2013 Women's International Super Series Hockey 9's

Tournament details
- Host country: Australia
- City: Perth
- Dates: 17–20 October 2013
- Teams: 4
- Venue: Perth Hockey Stadium

Final positions
- Champions: Australia (3rd title)
- Runner-up: Argentina
- Third place: Canada

Tournament statistics
- Matches played: 8
- Goals scored: 49 (6.13 per match)
- Top scorer: Madonna Blyth (5 goals)
- Best player: Madonna Blyth

= 2013 Women's International Super Series Hockey 9's =

The 2013 Women's International Super Series Hockey 9's was the third and final edition of the women's field hockey tournament. The tournament was held at the Perth Hockey Stadium between 17–20 October 2013 in Perth, Australia. A total of four teams competed for the title.

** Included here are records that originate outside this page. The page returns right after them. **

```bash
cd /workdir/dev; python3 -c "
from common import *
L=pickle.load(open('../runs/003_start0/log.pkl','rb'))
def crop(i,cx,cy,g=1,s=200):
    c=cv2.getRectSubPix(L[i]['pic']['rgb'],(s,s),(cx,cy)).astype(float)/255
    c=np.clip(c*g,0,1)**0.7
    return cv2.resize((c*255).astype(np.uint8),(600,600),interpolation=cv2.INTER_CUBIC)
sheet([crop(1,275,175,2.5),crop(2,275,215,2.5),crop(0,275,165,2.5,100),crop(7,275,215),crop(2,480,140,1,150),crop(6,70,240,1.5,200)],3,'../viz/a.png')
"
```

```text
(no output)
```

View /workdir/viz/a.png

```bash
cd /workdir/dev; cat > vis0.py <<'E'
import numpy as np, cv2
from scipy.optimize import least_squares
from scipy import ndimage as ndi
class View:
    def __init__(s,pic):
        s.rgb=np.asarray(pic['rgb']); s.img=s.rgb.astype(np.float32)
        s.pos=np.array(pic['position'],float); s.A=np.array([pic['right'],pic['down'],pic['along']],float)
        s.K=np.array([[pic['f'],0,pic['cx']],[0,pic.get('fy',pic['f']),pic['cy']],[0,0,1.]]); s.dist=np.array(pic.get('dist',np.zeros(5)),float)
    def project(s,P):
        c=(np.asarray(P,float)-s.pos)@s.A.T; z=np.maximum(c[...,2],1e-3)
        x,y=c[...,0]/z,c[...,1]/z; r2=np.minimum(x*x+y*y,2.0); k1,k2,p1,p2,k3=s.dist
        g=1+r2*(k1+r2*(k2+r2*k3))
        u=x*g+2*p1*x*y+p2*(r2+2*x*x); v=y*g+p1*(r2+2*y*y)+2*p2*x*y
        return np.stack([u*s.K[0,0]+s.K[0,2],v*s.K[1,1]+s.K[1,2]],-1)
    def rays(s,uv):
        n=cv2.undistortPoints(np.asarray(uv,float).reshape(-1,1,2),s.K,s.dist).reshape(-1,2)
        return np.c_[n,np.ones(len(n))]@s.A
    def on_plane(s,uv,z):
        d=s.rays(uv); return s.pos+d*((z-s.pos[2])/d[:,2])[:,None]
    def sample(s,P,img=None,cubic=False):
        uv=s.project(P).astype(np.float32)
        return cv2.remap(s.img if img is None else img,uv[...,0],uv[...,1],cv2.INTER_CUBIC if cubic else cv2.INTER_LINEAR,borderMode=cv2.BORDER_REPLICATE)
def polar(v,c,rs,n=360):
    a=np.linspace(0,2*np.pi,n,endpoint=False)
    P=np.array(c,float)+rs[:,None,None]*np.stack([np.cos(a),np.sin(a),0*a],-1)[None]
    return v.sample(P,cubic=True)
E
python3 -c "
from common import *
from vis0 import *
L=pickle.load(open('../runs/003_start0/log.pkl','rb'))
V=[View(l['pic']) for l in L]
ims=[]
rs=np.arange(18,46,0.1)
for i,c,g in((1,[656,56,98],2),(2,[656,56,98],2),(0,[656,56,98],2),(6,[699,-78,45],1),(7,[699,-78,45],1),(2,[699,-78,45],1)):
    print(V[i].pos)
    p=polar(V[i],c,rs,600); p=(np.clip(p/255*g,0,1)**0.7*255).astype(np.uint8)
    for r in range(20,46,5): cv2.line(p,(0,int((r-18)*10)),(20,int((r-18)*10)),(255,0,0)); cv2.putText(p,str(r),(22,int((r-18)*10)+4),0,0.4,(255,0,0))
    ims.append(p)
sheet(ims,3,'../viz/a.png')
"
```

The tournament was held alongside the men's competition.

Australia won the tournament by defeating Argentina 3–0 in the final. Canada won the bronze medal by defeating Malaysia 3–1 in the third and fourth playoff.

==Participating nations==
A total of four teams competed for the title:

==Competition rules==
The International Super Series Hockey 9's has a unique set of rules varying from standard FIH regulations.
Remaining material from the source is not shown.